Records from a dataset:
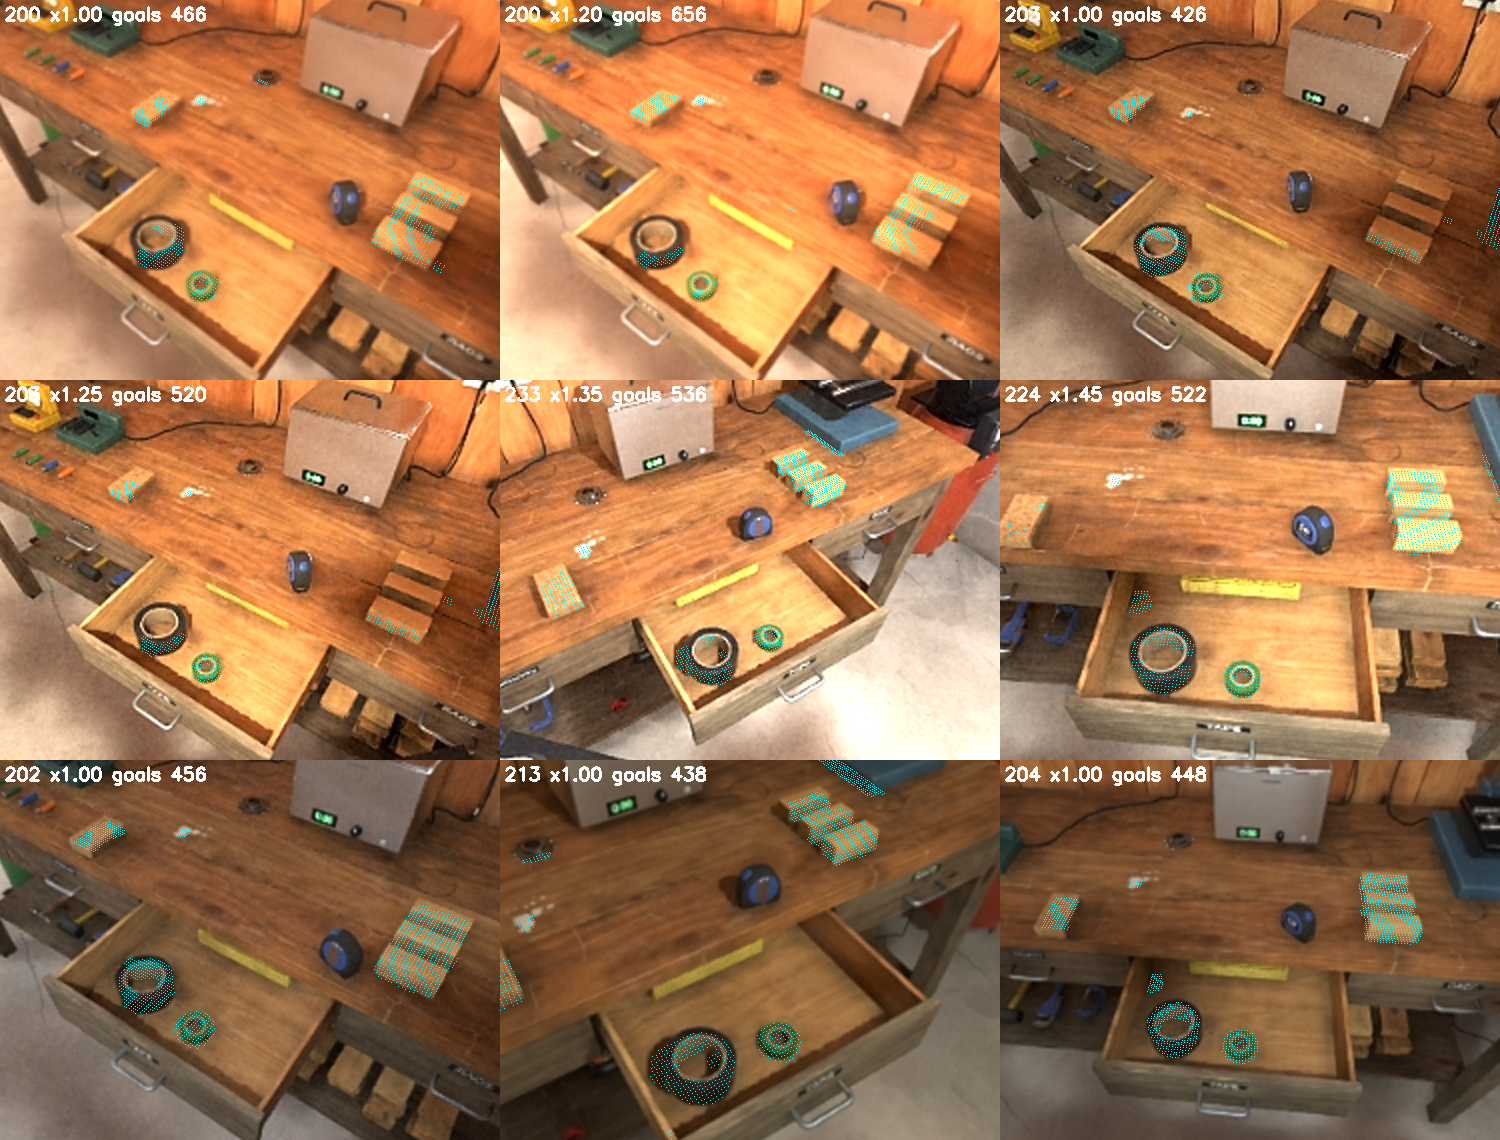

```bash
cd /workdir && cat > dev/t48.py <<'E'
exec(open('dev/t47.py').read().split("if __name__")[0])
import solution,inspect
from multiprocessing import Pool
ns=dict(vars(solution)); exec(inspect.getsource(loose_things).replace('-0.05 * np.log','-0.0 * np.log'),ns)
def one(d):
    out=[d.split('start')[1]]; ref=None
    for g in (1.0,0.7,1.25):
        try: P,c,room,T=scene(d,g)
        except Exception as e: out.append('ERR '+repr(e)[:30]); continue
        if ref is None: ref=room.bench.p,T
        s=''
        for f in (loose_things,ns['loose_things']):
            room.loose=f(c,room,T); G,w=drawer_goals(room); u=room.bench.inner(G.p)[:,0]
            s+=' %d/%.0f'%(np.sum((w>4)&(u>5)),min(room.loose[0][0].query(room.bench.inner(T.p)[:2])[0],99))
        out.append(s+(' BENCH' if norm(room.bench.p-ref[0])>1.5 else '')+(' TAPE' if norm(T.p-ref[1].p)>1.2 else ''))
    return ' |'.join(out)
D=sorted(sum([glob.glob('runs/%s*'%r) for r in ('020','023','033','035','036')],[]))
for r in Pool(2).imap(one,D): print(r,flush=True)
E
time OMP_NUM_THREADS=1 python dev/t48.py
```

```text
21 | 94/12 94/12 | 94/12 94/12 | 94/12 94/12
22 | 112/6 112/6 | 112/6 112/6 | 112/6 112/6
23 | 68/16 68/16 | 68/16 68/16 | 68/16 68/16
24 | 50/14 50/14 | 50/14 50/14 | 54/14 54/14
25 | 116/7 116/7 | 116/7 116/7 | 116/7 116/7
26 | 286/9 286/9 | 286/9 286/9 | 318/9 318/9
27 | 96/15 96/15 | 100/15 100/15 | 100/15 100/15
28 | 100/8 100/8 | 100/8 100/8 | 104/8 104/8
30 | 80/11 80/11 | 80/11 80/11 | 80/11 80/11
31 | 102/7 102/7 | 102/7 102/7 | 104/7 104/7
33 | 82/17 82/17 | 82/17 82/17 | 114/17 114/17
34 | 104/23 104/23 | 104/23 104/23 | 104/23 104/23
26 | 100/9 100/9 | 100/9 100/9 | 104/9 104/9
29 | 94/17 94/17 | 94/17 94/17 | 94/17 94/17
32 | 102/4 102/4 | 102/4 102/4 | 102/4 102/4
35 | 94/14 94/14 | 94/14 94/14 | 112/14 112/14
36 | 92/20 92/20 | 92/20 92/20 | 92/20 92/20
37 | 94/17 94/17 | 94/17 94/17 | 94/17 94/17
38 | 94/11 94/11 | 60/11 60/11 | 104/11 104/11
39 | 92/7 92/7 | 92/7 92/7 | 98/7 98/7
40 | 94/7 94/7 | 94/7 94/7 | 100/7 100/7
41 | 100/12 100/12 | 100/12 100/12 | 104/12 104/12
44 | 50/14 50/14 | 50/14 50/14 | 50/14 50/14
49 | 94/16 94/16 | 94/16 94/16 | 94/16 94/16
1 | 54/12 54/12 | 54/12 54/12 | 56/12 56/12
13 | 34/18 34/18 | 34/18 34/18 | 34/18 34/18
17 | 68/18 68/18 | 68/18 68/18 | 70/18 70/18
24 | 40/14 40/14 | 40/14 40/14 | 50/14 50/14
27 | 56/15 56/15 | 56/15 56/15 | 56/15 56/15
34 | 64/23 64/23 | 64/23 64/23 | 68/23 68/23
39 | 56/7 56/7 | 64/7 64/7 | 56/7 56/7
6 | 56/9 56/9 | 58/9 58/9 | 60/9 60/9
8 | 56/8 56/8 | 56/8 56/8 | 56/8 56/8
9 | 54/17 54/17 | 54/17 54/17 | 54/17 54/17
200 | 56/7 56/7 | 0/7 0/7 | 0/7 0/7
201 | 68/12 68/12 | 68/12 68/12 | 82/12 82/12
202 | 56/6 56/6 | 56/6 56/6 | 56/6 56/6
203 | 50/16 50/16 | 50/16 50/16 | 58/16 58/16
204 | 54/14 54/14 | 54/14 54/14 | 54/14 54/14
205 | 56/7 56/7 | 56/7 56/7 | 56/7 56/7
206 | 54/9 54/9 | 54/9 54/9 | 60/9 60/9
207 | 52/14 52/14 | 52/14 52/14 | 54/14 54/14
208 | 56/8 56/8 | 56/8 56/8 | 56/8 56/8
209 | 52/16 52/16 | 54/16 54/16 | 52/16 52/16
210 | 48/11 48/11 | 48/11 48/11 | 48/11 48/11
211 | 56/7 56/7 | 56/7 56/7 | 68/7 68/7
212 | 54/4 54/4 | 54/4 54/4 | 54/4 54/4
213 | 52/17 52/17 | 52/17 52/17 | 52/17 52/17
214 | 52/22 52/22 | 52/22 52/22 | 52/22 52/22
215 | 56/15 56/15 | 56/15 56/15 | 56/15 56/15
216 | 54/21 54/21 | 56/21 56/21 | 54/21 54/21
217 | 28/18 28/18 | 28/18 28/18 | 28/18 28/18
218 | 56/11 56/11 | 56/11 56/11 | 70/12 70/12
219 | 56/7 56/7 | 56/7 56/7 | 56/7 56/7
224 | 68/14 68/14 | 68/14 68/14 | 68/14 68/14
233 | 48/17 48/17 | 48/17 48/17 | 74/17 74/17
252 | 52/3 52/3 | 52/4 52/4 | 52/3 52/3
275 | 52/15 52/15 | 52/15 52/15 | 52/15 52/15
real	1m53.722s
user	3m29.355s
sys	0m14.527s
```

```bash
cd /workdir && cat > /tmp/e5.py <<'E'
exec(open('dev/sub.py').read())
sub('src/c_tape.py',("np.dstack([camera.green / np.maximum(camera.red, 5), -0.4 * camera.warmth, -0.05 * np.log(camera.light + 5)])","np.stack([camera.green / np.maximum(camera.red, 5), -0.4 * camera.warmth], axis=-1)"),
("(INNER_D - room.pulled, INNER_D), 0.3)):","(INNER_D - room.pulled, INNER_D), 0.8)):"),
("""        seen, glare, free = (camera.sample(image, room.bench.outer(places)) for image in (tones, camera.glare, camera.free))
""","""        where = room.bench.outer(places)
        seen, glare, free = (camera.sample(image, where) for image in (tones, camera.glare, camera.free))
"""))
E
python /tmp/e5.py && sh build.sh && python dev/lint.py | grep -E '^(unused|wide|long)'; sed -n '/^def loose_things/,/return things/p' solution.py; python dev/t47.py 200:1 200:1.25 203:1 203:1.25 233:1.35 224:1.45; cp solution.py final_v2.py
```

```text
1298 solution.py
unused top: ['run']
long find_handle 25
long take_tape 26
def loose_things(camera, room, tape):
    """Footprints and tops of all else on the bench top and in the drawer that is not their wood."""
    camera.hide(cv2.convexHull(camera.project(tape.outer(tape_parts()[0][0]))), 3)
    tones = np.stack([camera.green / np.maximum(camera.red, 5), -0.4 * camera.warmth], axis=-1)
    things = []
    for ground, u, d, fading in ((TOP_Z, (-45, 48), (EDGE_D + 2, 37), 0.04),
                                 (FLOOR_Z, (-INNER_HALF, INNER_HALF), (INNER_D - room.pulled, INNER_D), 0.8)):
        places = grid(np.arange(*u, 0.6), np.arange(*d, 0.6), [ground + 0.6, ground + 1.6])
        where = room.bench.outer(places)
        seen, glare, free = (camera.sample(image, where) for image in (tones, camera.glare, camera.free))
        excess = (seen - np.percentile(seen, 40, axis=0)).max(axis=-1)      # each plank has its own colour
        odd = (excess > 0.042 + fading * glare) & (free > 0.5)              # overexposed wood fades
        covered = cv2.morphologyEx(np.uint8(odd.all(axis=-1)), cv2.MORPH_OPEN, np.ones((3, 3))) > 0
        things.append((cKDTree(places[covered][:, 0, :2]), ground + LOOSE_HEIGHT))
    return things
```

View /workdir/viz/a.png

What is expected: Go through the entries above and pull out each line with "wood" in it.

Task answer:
    """Footprints and tops of all else on the bench top and in the drawer that is not their wood."""
        odd = (excess > 0.042 + fading * glare) & (free > 0.5)              # overexposed wood fades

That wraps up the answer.